Tureen with cover

Edme-Pierre Balzac

Not on view

This tureen belongs to a celebrated silver service that has a long and complex history. Its many components were produced over several decades, and despite the very high quality of all the silver in the service there are no stylistic features that tie the assemblage together. The early history of the service remains obscure; however, it has been suggested recently that a portion may have been purchased by the Saxon court minister Count Heinrich von Brühl (1700–1763), well known for commissioning the so-called Swan porcelain service from the Meissen factory. As the present service was eventually acquired by Louis-Jean-Marie de Bourbon, duc de Penthièvre, and inherited by his grandson Louis-Philippe, duc d’Orléans (1773–1850), who was king of the French from 1830 to 1848, it has become known as the Penthièvre-Orléans service and is regarded as the only French royal silver service that survives.
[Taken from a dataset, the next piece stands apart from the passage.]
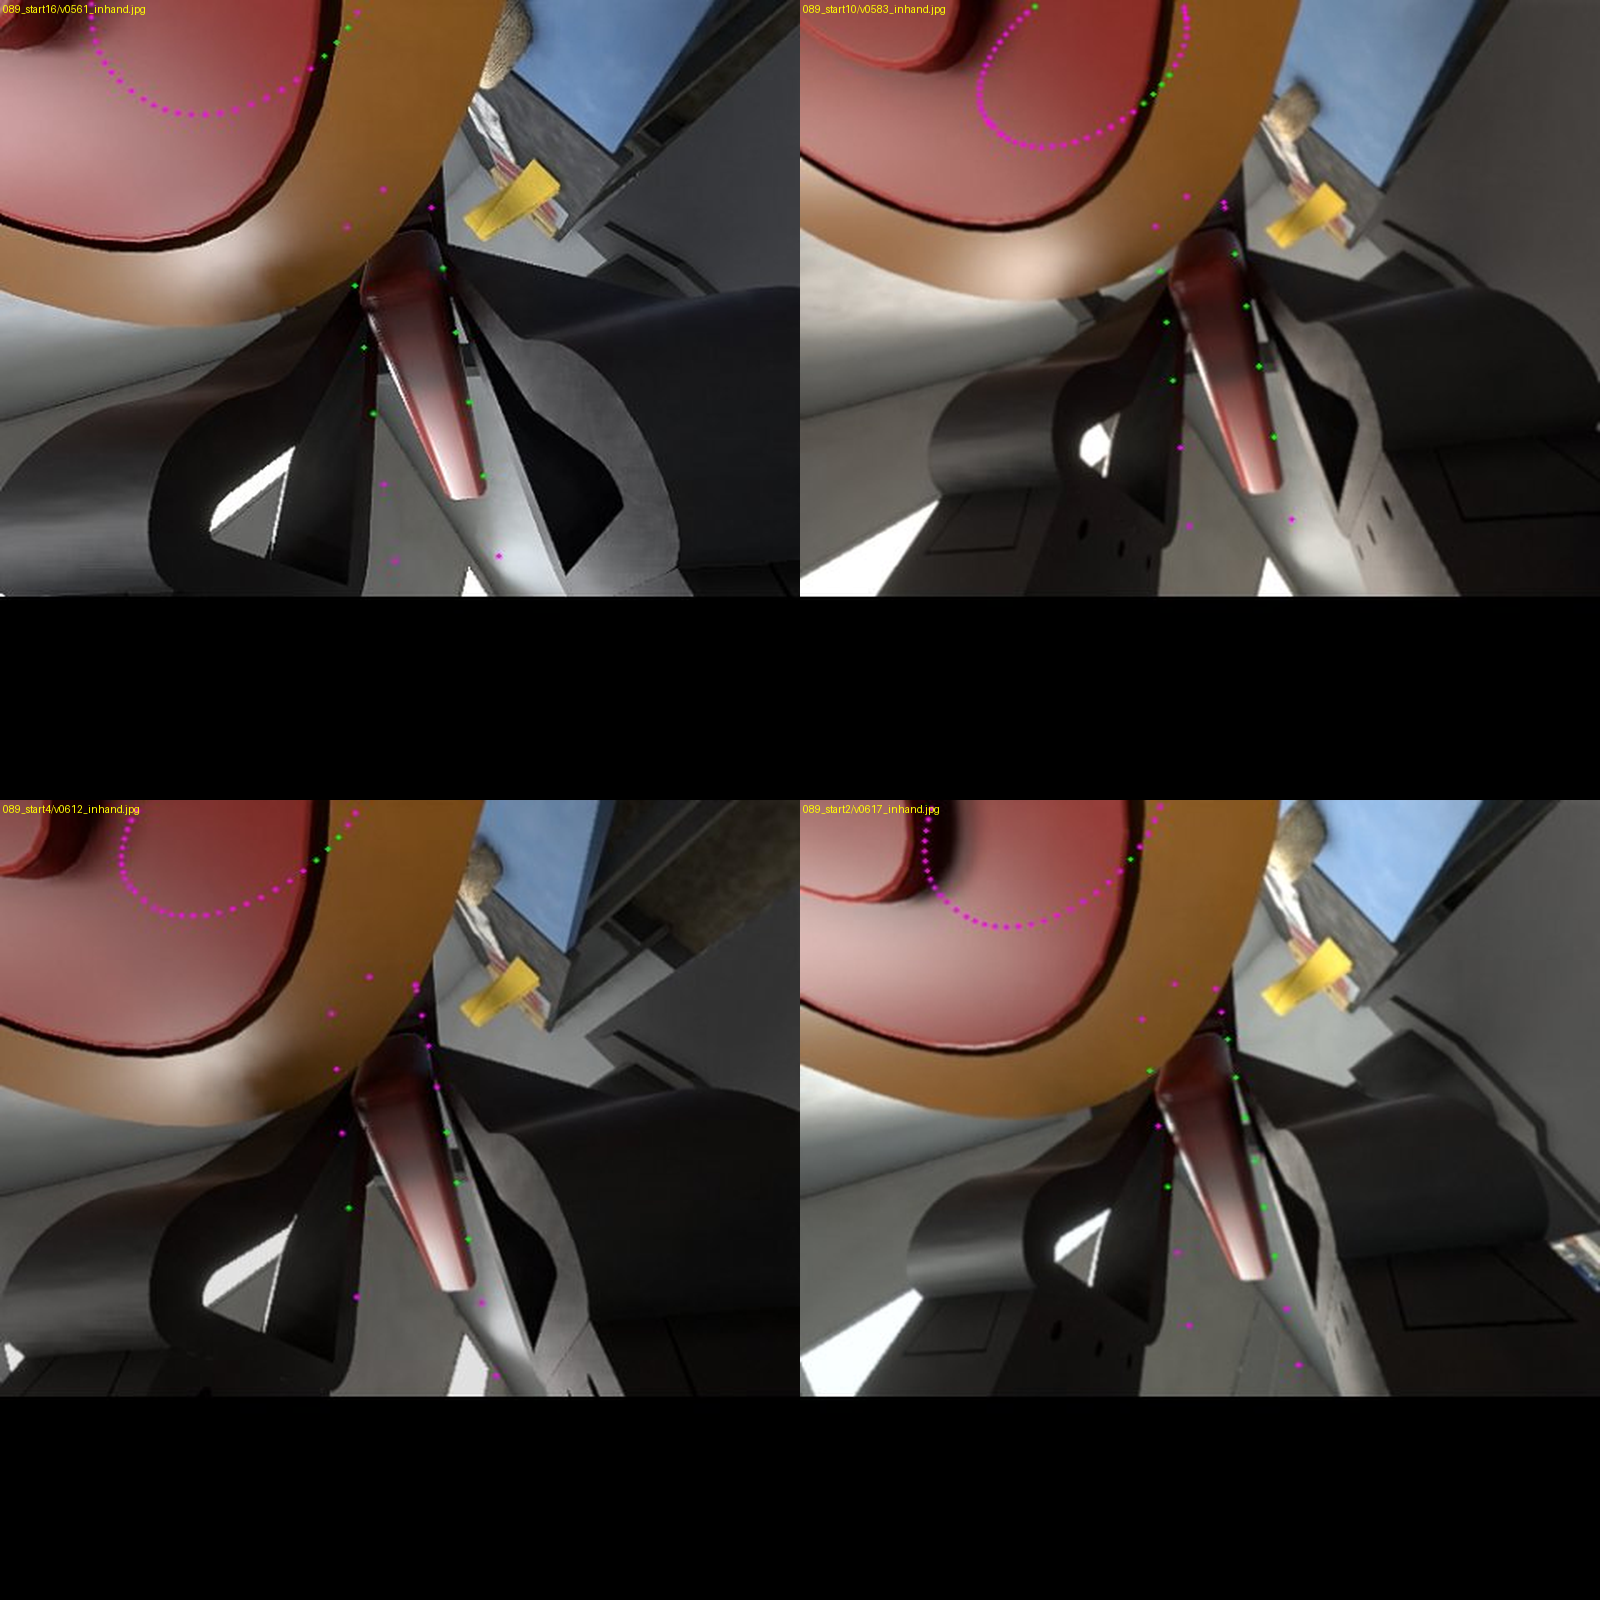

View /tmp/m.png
This tureen and its mate (now in the Musée du Louvre) were made by Edme-Pierre Balzac, one of the preeminent silversmiths in Paris, who also contributed round tureens, wine coolers, and cruet stands to the service in the years 1757–61. Balzac’s tureens are notable for their highly sculptural finials, and it is possible that the stag attacked by hounds atop this one alludes to the type of stew the tureen might contain. The tureen was originally accompanied by a large oval stand.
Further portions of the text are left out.